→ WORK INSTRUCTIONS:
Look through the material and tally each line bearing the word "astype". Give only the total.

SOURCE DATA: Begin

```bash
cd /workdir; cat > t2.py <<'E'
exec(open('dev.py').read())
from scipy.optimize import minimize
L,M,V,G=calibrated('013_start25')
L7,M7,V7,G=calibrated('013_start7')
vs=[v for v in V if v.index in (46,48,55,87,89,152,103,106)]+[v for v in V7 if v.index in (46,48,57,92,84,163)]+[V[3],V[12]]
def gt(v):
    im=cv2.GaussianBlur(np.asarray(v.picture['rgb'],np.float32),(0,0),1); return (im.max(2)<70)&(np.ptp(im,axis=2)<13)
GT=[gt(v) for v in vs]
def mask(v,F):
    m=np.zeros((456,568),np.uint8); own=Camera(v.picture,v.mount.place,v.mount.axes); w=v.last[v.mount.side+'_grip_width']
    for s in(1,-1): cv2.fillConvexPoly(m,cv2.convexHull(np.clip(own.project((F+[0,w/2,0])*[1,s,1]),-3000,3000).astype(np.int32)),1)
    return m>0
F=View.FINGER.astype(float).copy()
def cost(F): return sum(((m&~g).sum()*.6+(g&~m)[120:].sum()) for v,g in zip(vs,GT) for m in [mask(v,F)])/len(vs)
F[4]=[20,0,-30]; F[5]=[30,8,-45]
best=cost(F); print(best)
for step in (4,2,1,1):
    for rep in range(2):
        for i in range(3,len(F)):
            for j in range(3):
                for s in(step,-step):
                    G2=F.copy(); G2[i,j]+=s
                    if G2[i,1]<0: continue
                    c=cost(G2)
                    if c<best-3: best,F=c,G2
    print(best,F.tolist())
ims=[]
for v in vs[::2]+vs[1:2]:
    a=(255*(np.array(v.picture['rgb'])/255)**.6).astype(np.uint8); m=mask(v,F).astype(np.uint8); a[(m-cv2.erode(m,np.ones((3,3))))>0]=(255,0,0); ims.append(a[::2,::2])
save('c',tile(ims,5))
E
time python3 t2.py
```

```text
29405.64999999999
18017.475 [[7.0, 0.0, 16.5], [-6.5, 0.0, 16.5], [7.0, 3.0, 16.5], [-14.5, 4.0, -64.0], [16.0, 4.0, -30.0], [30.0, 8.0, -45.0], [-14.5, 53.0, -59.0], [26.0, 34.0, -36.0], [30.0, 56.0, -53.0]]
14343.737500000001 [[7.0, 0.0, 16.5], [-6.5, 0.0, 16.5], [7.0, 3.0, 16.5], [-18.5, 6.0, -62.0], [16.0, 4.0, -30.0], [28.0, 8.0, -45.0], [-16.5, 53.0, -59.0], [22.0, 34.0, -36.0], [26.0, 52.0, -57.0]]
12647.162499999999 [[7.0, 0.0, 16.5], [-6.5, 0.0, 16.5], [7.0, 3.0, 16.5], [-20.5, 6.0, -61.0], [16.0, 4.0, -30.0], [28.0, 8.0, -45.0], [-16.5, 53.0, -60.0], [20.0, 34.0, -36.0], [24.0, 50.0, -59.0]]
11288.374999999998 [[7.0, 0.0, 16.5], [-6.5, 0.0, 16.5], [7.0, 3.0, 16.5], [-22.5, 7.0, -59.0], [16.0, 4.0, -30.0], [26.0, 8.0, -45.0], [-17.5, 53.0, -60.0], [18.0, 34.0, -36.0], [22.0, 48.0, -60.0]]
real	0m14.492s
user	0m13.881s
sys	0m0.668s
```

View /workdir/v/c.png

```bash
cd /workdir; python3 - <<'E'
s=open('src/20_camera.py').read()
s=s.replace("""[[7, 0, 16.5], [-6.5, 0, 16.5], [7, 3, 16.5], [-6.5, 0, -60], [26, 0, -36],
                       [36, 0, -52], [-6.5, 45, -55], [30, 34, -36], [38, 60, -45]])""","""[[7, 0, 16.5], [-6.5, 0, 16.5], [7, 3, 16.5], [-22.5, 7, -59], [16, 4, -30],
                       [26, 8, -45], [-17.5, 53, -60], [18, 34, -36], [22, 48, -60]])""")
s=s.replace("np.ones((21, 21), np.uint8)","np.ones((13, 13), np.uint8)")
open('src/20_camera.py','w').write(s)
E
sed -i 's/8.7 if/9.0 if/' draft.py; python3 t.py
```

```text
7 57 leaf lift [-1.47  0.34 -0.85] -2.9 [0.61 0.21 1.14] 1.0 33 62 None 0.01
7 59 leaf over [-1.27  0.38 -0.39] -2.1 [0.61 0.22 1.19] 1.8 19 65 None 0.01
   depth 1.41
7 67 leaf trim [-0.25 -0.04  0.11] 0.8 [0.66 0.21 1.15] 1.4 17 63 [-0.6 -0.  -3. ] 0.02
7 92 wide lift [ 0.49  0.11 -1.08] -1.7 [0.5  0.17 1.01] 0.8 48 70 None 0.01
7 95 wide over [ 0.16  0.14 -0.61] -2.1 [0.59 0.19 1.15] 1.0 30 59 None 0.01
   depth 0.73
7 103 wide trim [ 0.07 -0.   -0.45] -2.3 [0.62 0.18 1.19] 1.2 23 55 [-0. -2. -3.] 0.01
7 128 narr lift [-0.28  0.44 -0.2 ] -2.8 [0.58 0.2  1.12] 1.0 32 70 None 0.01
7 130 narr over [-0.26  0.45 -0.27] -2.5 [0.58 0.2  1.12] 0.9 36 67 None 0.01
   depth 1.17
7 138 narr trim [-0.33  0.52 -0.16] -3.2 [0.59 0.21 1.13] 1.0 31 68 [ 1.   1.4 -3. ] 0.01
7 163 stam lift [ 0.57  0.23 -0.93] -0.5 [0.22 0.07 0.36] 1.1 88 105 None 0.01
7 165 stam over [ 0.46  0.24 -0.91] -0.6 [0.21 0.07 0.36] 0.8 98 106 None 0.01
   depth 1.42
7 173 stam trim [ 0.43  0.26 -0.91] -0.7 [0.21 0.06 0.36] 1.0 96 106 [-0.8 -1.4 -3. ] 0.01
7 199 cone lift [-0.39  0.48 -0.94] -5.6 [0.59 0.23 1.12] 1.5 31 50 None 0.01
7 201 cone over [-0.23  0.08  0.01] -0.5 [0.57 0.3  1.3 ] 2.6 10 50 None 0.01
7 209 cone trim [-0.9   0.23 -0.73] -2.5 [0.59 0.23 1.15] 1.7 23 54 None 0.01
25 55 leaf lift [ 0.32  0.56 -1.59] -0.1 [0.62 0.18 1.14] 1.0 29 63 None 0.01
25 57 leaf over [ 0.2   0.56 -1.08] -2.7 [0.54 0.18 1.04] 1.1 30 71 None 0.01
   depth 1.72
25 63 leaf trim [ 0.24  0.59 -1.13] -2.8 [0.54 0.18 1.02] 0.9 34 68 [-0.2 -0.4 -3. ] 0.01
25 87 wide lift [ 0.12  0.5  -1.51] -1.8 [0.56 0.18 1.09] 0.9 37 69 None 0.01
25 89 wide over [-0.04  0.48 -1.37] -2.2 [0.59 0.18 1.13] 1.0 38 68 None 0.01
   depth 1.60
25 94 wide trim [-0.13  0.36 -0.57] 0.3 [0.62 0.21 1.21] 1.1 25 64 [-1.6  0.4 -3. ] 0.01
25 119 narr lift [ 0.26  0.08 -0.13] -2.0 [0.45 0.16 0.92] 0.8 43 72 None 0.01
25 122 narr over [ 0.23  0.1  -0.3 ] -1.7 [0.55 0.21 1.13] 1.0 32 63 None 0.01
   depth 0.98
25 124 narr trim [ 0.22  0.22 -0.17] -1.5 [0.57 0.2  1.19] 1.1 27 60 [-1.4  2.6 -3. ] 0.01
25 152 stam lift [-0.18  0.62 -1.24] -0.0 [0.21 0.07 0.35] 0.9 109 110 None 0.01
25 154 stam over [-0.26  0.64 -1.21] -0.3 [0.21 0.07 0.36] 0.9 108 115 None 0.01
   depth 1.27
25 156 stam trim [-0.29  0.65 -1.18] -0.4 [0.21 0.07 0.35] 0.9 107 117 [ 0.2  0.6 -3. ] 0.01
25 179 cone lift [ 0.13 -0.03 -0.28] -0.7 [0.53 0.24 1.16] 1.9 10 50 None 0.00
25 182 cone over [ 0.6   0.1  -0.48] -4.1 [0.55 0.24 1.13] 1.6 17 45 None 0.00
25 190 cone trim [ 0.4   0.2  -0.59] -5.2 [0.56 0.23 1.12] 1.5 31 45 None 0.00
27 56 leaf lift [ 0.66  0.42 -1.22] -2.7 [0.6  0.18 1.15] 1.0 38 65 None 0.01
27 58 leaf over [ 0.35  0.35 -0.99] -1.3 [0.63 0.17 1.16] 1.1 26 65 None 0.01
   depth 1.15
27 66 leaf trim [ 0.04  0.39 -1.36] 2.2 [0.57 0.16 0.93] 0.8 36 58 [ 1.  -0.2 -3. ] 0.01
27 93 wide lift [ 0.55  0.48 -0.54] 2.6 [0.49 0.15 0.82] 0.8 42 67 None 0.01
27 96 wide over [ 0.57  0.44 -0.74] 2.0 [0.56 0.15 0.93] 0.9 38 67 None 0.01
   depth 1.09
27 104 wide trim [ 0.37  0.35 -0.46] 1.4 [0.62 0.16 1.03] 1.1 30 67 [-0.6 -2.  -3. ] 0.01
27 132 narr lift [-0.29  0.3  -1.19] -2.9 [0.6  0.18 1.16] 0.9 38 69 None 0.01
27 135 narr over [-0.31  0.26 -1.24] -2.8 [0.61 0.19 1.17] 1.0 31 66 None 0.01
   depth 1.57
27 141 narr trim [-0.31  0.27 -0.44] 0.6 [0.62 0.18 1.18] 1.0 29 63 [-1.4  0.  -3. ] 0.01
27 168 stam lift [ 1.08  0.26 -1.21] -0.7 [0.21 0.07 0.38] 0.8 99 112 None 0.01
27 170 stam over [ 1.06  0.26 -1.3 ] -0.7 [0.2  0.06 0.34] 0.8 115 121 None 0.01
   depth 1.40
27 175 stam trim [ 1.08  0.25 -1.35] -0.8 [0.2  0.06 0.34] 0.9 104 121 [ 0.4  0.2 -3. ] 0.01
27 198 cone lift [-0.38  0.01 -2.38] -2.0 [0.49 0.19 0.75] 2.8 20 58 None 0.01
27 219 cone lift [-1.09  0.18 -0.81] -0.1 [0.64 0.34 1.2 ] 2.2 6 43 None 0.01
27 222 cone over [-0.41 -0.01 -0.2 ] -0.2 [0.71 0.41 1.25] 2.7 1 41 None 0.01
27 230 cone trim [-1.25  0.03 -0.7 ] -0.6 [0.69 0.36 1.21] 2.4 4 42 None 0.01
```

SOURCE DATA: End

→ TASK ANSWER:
3